Essa pergunta seria melhor respondida por um economista. Eu torço para que seja suficiente para que o estado reencontre o rumo. Para a universidade, há ainda um interesse extra para que isso funcione. Para realizar convênios com empresas e instituições federais, é necessário que a universidade tenha uma Certidão Negativa de Débito, uma comprovação de que pagamos tributos federais. Não temos pago há muito tempo, por inexistência de caixa. A Geologia e Química precisam de relações, por exemplo, com a Petrobras, mas a empresa não assina mais convênios conosco. É mais uma perda. O plano renegocia tributos federais, poderia abrir esse flanco. Mas saída da crise, só com retomada real de receita do Rio. Fizemos encontros com especialistas de várias áreas da universidade para pensar saídas e políticas públicas para a crise e passamos ao governo do estado. Mas nosso papel termina aqui, é incentivar o estudo e discussão.

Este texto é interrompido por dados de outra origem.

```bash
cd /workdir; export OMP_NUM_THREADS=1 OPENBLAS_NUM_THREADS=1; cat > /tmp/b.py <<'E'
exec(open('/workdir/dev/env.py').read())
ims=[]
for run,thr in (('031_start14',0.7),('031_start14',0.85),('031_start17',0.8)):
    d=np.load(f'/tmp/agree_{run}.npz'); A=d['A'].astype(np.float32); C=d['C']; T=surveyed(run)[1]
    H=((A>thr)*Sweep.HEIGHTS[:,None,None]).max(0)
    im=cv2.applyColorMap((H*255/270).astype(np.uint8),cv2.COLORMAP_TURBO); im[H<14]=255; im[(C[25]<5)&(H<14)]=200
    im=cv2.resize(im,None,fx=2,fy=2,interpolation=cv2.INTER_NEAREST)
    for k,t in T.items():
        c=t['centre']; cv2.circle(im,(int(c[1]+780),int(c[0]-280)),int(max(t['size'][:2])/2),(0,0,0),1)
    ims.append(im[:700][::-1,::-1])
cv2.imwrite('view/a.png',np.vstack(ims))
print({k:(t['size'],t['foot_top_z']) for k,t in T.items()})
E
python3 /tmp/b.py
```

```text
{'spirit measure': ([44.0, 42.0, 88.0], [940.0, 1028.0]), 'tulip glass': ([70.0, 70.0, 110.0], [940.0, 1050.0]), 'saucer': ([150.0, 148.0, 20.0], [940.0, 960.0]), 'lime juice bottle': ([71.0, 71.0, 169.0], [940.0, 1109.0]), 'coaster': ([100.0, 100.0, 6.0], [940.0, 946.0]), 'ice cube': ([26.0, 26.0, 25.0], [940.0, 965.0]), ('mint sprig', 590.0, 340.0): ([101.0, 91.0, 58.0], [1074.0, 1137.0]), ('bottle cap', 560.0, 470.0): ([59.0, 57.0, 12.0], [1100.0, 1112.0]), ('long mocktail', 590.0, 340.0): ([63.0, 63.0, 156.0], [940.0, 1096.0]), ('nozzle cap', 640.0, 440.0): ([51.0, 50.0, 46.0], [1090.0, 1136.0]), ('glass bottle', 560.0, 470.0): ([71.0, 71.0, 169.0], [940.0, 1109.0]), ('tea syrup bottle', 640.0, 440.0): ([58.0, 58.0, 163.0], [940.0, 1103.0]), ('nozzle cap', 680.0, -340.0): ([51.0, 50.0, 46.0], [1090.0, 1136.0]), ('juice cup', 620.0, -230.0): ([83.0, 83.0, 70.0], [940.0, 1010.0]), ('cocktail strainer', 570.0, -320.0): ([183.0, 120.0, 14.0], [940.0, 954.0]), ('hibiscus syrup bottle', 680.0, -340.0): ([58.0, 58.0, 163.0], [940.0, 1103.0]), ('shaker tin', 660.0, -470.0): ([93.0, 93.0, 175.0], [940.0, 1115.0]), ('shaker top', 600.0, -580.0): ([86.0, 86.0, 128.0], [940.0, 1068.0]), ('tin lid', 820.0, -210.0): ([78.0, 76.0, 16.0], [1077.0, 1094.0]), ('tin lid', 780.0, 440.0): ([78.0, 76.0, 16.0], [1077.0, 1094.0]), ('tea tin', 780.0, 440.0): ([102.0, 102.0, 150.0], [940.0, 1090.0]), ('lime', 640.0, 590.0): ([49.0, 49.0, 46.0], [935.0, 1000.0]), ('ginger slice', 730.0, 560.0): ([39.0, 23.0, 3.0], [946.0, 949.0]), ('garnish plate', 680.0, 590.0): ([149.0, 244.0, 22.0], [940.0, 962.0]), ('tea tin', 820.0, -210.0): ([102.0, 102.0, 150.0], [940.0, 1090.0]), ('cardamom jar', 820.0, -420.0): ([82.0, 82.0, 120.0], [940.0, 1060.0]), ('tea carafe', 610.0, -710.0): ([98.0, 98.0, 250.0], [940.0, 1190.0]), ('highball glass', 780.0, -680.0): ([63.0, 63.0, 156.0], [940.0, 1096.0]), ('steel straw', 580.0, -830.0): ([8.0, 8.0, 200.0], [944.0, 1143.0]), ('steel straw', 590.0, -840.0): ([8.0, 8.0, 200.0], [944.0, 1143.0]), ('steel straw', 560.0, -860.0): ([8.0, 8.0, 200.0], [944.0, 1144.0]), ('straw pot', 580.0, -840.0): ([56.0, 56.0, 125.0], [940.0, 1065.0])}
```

O papel do estado aqui então se resume a financiamento?

Sim. Mas não deveria ser assim. O estado deveria ter a UERJ como braço direito, como uma consultoria para as políticas públicas. E a UERJ teria essa obrigação de fornecer subsídios para o estado em todas as áreas. Eu disse isso ao governador na época da minha posse, disse em outras oportunidades, ele concordou, mas isso nunca se efetivou. Talvez se deva a isso o fato de que o governo acreditar ser caro manter uma universidade do tamanho da UERJ, quando poderia ser um investimento para solução de seus problemas. Somos uma comunidade de 50.000 pessoas, com 42.000 alunos, 2.600 docentes. É mais que a maioria dos municípios fluminenses. Era para estarmos os 50.000 na rua, apoiando as necessidades da UERJ.

Em entrevista a EXAME, o secretário da Casa Civil do governo Pezão admite que a educação superior foi preterida em relação ao ensino básico, por se tratarem de camadas mais baixas da sociedade. O que acha dessa estratégia?

Isso não é verdade. O estado tem basicamente ensino médio, a maior parte do fundamental é encargo da prefeitura. Segundo, a educação estadual utiliza boa parte de recursos do Fundeb para se financiar. Então, é equivocada essa posição ou facilmente contestável.

E qual o sentimento?

Claro que nos sentimos preteridos. Por que um funcionário público que faz a mesma função que eu vai receber antes? Por que um professor da Secretaria de Educação recebe antes que nós, que somos vinculados à Ciência e Tecnologia? São três meses de salários e bolsas atrasados. É inadmissível, aviltante. Foram feitas escolhas e a UERJ não esteve nessas escolhas. Não colocar a quinta maior universidade do país nas suas escolhas, não há dúvida de que é equivocado. [Pelo ranking divulgado pelo MEC, em 2017, a UERJ é a 26ª colocada. No Ranking Universitário 2016 do jornal Folha de S. Paulo, é a 13ª]. Sem investir nas universidades estaduais, elas se tornam caras, porque ficam sem qualquer capacidade de resposta para a sociedade.

Há planos para que essa situação nunca mais se repita?

A universidade é pública e continuará sendo pública, então a maior parte dos recursos devem vir do Tesouro estadual. Temos outras fontes: uma própria, em que a aplicação de pesquisas podem reverter em dinheiro para a universidade, ou pela realização de convênios nacionais e internacionais. Isso já existe, mas são 5% do Orçamento. Aumentar essas fontes alternativas é importante, mas nunca vão chegar a 80%. A ideia é que seja de 10% ou 15%. Podemos desenvolver alternativas de captação de recursos por doações, como acontece em outros lugares do mundo? Sim. Pode ser por incentivo fiscal? Pode. E passaríamos a fazer parte do pensamento dos empresários e ex-alunos que hoje são expoentes em diversas áreas. Mas, volto a dizer, a maior parte é do Tesouro estadual.

Doações à universidades públicas são um tabu no Brasil. Como lidar com isso? A cobrança de mensalidades proporcionais à renda também é uma hipótese?

Mensalidade, não. Sou contra. Realmente, trabalhar por doações e outras fontes por convênios com entes públicos ou privados é taxado por parcelas da comunidade como privatização da universidade. É um grupo que sempre vai existir, mas, felizmente, não é a maioria. Até a crise que estamos passando ajuda a desmistificar essa questão, porque mostra o quanto somos dependentes de fontes alternativas de receita. Estou com eles apenas na defesa de que não se cobre dos alunos. De resto, precisamos abrir o leque.